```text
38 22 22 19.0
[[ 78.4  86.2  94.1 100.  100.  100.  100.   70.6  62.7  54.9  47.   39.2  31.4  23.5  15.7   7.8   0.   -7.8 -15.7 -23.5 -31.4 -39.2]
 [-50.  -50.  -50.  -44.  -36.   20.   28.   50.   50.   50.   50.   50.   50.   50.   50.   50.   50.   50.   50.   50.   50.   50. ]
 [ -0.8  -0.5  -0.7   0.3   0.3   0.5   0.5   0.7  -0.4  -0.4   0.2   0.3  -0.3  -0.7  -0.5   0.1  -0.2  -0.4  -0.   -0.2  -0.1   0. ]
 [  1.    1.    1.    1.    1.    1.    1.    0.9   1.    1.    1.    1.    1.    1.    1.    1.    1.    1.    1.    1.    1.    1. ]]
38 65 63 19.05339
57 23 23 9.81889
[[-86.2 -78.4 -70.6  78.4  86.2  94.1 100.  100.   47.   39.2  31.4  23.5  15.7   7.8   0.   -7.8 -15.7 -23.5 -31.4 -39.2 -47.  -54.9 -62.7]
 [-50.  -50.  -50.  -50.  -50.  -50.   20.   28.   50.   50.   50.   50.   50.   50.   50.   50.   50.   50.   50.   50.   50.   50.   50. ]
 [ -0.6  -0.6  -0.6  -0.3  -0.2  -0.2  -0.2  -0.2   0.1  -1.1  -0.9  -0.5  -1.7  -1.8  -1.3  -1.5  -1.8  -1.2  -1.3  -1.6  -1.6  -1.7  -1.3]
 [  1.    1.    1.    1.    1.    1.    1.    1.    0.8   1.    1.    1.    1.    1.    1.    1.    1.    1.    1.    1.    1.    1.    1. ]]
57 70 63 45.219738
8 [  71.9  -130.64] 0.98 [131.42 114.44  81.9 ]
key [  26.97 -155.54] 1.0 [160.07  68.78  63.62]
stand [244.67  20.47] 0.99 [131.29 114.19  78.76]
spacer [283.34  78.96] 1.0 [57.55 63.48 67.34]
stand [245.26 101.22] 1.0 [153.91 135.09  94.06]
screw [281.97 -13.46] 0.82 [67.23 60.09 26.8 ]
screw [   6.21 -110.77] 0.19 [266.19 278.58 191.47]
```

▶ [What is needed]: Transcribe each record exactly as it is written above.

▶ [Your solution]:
```text
38 22 22 19.0
[[ 78.4  86.2  94.1 100.  100.  100.  100.   70.6  62.7  54.9  47.   39.2  31.4  23.5  15.7   7.8   0.   -7.8 -15.7 -23.5 -31.4 -39.2]
 [-50.  -50.  -50.  -44.  -36.   20.   28.   50.   50.   50.   50.   50.   50.   50.   50.   50.   50.   50.   50.   50.   50.   50. ]
 [ -0.8  -0.5  -0.7   0.3   0.3   0.5   0.5   0.7  -0.4  -0.4   0.2   0.3  -0.3  -0.7  -0.5   0.1  -0.2  -0.4  -0.   -0.2  -0.1   0. ]
 [  1.    1.    1.    1.    1.    1.    1.    0.9   1.    1.    1.    1.    1.    1.    1.    1.    1.    1.    1.    1.    1.    1. ]]
38 65 63 19.05339
57 23 23 9.81889
[[-86.2 -78.4 -70.6  78.4  86.2  94.1 100.  100.   47.   39.2  31.4  23.5  15.7   7.8   0.   -7.8 -15.7 -23.5 -31.4 -39.2 -47.  -54.9 -62.7]
 [-50.  -50.  -50.  -50.  -50.  -50.   20.   28.   50.   50.   50.   50.   50.   50.   50.   50.   50.   50.   50.   50.   50.   50.   50. ]
 [ -0.6  -0.6  -0.6  -0.3  -0.2  -0.2  -0.2  -0.2   0.1  -1.1  -0.9  -0.5  -1.7  -1.8  -1.3  -1.5  -1.8  -1.2  -1.3  -1.6  -1.6  -1.7  -1.3]
 [  1.    1.    1.    1.    1.    1.    1.    1.    0.8   1.    1.    1.    1.    1.    1.    1.    1.    1.    1.    1.    1.    1.    1. ]]
57 70 63 45.219738
8 [  71.9  -130.64] 0.98 [131.42 114.44  81.9 ]
key [  26.97 -155.54] 1.0 [160.07  68.78  63.62]
stand [244.67  20.47] 0.99 [131.29 114.19  78.76]
spacer [283.34  78.96] 1.0 [57.55 63.48 67.34]
stand [245.26 101.22] 1.0 [153.91 135.09  94.06]
screw [281.97 -13.46] 0.82 [67.23 60.09 26.8 ]
screw [   6.21 -110.77] 0.19 [266.19 278.58 191.47]
```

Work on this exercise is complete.